刊行から十年以上が過ぎるけれど、その思いは強くなるばかりだ。だから『A3』単行本を担当した集英社インターナショナルの高田功と、文庫本の担当である集英社の中山哲史に相談した。現在も版を重ねているのに無料公開など前例がないし、版元としても了解できるはずがない。そう答えられることは半ば覚悟していたが、二人は快諾してくれた。
印刷所に保管されていたデータを二人の編集者経由で送ってもらい、レイアウトは僕の公式ウェブサイトの管理人で、長い友人でもある宮澤宣圭が引き受けてくれた。文庫本で解説を書いてくれた斉藤美奈子も、全文掲載を即答で了解してくれた。最後の課題は、月刊PLAYBOY連載時には、毎回掲載されていたイラストだ。書籍化の際には(カバーなど数点のイラストは別にして)ほぼ割愛されたが、できることならすべてのイラストを復活させたかった。でも無料公開は僕のわがままだ。無報酬を他の作家に強要できない。
結論から書けば、イラストレイターの山本重也は僕の依頼を、「イラストが少しでも力になれば嬉しいです」と、やっぱり快諾してくれた。
こうして多くの方々の応援と理解で、この無料掲載が実現できた。そもそもネット弱者なので、一人では何もできなかった。多くの人に無理を言った。我を押し通した。それほどに読んでほしい。知ってほしい。気づいてほしい。麻原はもう処刑されたけれど、今からでも遅すぎることは絶対にない。

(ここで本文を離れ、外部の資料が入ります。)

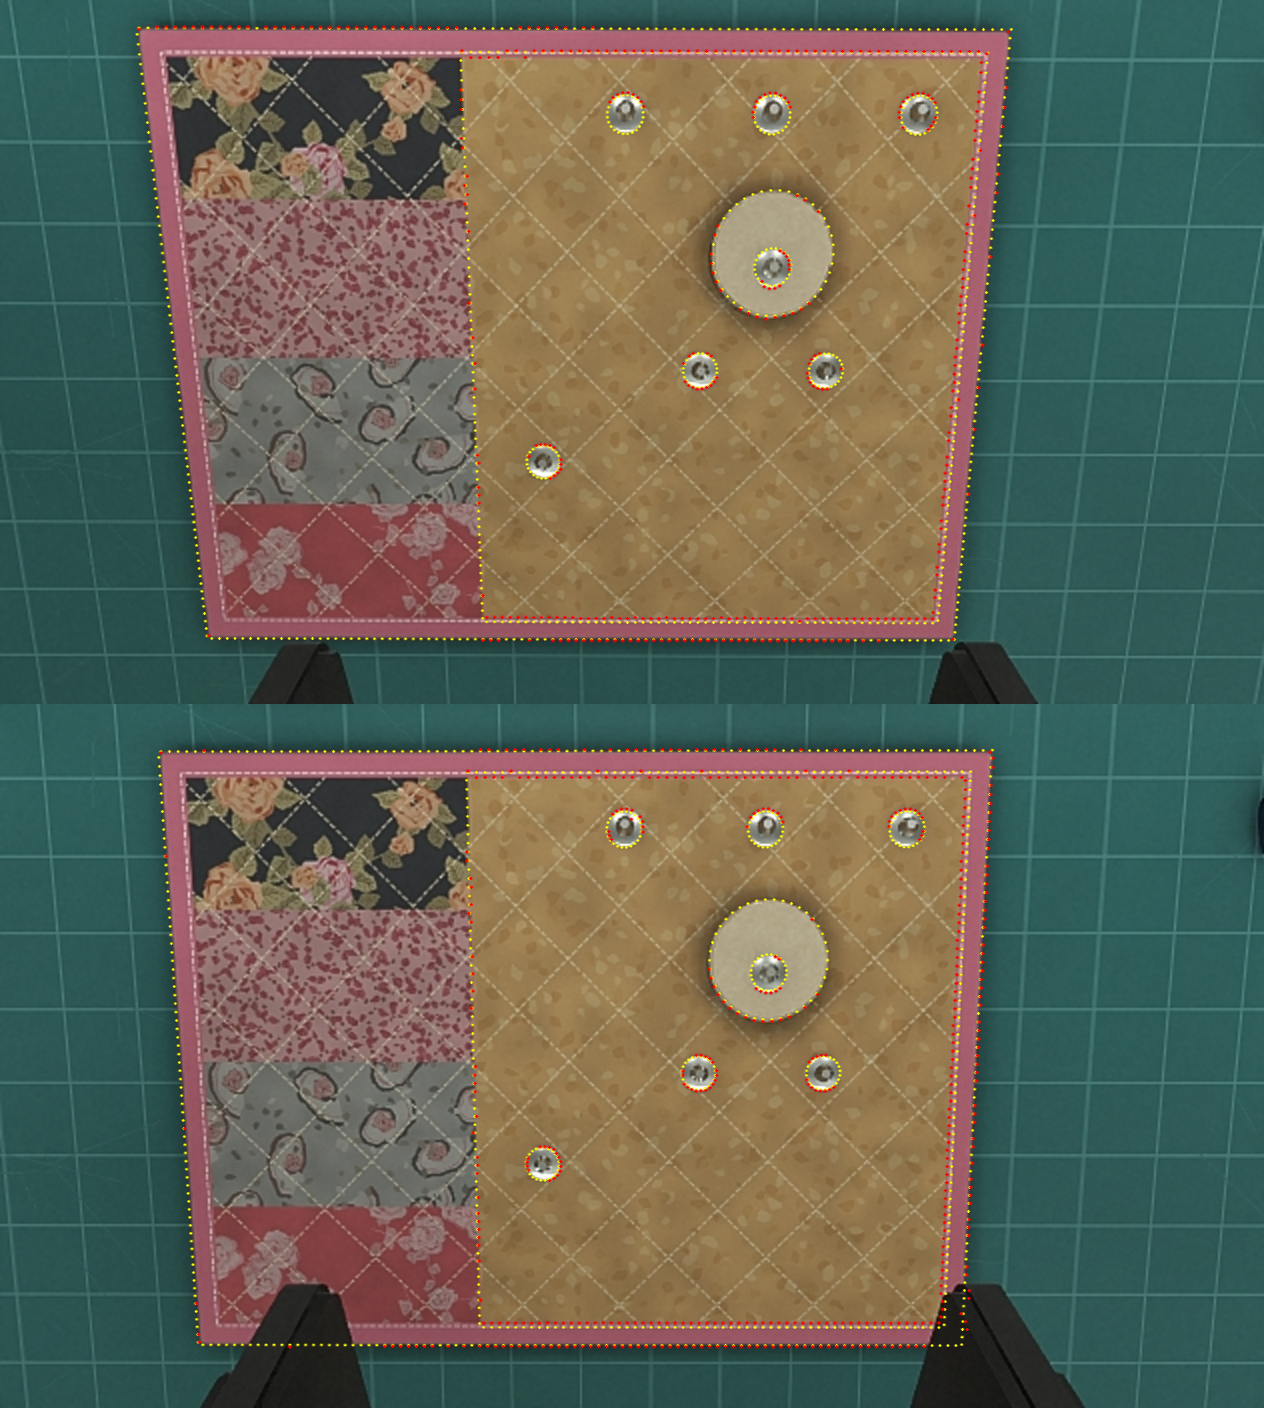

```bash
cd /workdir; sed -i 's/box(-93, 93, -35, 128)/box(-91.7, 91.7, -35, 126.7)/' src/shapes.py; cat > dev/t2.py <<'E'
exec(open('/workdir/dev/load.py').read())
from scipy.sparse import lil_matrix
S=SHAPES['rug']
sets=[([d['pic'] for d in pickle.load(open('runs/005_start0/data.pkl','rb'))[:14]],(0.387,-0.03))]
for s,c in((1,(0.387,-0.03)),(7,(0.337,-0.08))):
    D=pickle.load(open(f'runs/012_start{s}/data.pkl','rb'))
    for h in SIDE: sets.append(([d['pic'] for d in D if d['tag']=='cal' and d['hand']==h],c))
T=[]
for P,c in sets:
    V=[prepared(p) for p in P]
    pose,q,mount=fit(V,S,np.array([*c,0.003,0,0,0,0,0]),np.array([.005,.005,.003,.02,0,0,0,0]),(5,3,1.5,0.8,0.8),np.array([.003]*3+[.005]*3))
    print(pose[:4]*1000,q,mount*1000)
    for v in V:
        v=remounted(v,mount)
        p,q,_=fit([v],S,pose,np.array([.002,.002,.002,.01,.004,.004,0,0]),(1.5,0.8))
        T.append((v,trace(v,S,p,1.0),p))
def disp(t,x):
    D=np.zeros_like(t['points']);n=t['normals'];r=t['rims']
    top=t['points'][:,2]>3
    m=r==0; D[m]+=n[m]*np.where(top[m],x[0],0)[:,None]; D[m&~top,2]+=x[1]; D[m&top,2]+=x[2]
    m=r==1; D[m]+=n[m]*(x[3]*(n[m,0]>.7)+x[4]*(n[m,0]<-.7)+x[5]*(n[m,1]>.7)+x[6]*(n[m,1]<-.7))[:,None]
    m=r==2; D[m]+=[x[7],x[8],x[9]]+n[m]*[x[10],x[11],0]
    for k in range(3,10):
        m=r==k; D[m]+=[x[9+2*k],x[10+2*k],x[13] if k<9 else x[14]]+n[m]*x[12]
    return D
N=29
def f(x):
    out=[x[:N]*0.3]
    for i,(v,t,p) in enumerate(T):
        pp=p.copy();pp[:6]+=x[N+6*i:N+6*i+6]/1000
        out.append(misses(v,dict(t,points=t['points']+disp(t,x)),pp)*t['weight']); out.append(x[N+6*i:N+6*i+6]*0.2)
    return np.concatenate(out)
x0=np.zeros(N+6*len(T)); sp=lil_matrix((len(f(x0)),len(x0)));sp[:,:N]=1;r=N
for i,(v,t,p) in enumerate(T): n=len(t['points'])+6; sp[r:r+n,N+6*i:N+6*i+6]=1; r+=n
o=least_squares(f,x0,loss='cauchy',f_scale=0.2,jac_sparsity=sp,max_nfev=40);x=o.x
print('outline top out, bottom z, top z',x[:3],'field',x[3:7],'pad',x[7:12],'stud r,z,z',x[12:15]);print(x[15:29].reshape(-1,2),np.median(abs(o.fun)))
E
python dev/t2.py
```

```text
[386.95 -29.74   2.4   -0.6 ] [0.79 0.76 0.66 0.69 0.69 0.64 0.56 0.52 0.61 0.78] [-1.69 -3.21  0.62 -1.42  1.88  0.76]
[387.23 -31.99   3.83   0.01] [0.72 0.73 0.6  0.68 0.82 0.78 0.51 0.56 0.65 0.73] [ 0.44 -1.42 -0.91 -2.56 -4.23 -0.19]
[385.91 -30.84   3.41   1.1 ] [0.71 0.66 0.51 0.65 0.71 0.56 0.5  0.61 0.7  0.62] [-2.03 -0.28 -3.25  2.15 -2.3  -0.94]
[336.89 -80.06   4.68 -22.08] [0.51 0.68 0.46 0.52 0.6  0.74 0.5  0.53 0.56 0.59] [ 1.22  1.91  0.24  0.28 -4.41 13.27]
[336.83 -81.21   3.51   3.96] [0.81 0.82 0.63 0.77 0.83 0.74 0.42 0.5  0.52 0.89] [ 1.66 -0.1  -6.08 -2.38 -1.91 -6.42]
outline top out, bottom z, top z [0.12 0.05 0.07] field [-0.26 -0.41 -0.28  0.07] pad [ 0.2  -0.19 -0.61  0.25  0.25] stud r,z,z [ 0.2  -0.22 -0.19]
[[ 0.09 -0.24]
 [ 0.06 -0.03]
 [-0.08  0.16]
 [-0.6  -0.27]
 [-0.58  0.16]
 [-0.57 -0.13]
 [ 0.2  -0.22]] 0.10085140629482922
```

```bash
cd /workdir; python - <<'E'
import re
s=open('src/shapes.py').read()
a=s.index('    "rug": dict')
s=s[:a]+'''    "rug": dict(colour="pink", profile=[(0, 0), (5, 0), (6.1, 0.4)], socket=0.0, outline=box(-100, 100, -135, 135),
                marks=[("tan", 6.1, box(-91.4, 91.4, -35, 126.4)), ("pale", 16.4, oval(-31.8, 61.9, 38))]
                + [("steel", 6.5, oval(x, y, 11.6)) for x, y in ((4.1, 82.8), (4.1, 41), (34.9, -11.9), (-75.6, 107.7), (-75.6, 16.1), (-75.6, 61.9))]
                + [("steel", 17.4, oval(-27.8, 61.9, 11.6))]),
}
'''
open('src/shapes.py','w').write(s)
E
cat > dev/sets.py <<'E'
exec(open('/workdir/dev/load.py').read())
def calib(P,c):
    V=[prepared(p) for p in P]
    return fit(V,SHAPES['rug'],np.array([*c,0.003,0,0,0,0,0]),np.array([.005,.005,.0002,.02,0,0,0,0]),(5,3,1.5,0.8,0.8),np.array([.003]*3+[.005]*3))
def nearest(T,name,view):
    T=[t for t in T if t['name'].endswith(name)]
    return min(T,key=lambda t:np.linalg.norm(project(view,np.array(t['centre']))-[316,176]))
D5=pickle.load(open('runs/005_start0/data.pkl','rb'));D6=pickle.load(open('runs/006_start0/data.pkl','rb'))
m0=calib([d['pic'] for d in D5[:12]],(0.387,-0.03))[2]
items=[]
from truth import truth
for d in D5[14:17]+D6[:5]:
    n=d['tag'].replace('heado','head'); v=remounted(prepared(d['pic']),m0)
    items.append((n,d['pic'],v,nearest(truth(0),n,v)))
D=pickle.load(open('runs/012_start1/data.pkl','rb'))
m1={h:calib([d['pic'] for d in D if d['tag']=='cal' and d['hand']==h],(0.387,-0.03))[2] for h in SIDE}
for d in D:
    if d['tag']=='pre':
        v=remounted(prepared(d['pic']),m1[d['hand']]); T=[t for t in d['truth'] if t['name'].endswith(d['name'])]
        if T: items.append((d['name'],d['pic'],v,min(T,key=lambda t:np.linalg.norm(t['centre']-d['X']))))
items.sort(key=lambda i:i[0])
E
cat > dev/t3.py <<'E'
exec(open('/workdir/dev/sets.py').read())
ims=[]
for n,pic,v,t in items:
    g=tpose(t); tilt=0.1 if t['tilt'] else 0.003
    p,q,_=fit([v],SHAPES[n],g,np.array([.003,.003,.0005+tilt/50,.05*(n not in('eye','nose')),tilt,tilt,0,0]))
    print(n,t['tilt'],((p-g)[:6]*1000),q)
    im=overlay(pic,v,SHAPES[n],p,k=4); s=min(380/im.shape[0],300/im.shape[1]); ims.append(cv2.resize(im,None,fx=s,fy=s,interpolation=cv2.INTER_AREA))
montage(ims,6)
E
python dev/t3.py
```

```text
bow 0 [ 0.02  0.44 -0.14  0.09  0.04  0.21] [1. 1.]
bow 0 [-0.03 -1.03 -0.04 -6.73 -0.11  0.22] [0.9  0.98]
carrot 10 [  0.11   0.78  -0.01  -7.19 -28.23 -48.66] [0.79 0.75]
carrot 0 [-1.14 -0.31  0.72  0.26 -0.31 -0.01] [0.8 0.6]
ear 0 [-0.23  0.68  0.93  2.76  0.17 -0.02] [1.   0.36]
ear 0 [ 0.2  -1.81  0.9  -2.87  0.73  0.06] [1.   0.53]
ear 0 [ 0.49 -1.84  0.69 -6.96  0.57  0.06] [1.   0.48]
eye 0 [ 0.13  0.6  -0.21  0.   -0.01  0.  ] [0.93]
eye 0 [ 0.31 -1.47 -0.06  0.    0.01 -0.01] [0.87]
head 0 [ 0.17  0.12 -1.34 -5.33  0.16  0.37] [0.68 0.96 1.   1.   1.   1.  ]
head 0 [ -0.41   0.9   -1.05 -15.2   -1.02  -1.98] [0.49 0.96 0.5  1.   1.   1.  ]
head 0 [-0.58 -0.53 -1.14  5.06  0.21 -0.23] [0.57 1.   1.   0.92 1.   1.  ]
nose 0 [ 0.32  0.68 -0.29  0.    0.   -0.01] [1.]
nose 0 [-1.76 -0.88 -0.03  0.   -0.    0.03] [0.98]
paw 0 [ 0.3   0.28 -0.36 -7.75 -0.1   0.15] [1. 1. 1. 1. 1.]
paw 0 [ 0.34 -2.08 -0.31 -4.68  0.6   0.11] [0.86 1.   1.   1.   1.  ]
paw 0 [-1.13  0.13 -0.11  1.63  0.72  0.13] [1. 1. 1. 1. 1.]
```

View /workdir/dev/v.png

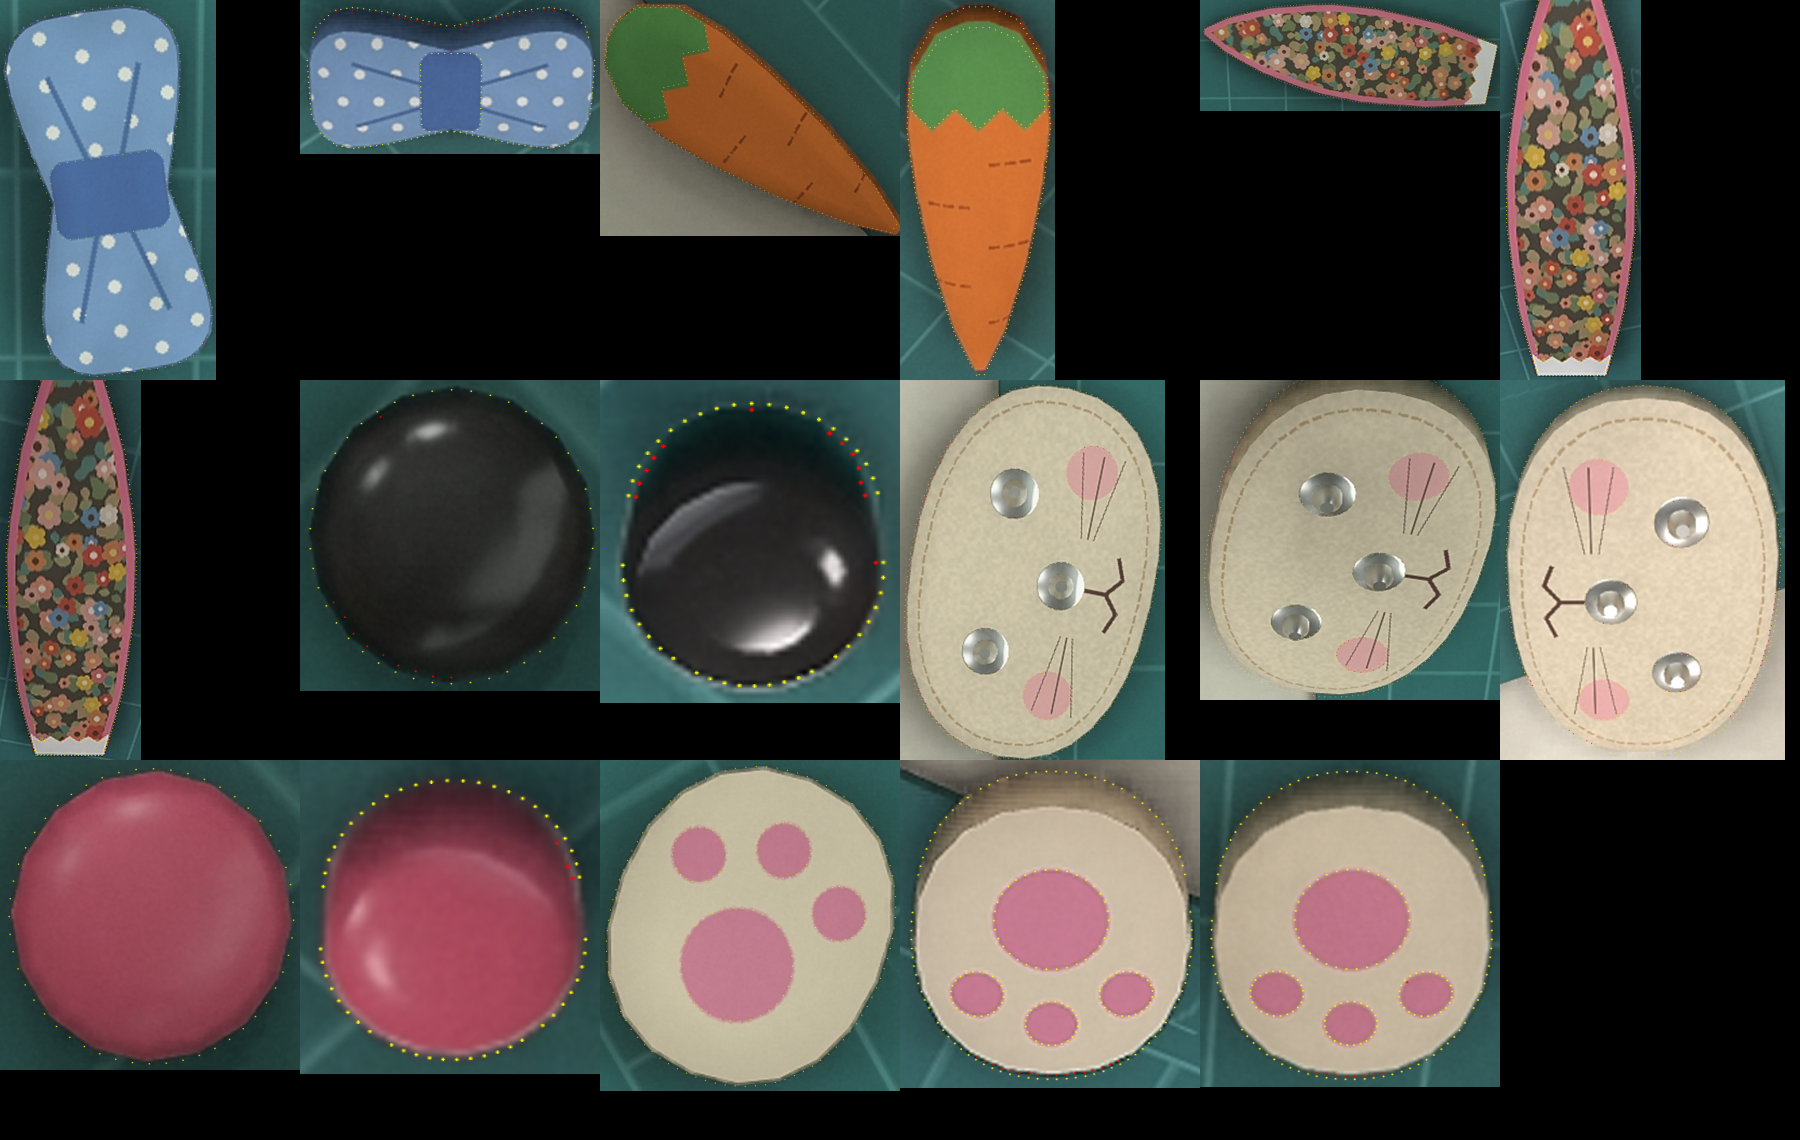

僕の転機はオウムだ。地下鉄サリン事件をきっかけに映画を撮り、本を書き、そして今がある。でも興味の焦点は、実はオウムそのものではなく、オウムによって激しく変化した日本社会だ。そしてその変化は、今もまだ続いている。むしろ加速している。
だから間に合う。まだ間に合う。遅すぎることは絶対にない。事件は地続きで今に続いている。読んでほしい。知ってほしい。気づいてほしい。その思いで公開します。
(森達也(映画監督・作家)2019/01/23 00:17)
無理を通してまで無料公開に踏み切った理由は、読めばわかる。
ただし、読み始めたら止まらない。日曜の夜に読み始めてはいけない類の作品だ。もし読むのなら、今からをお勧めする。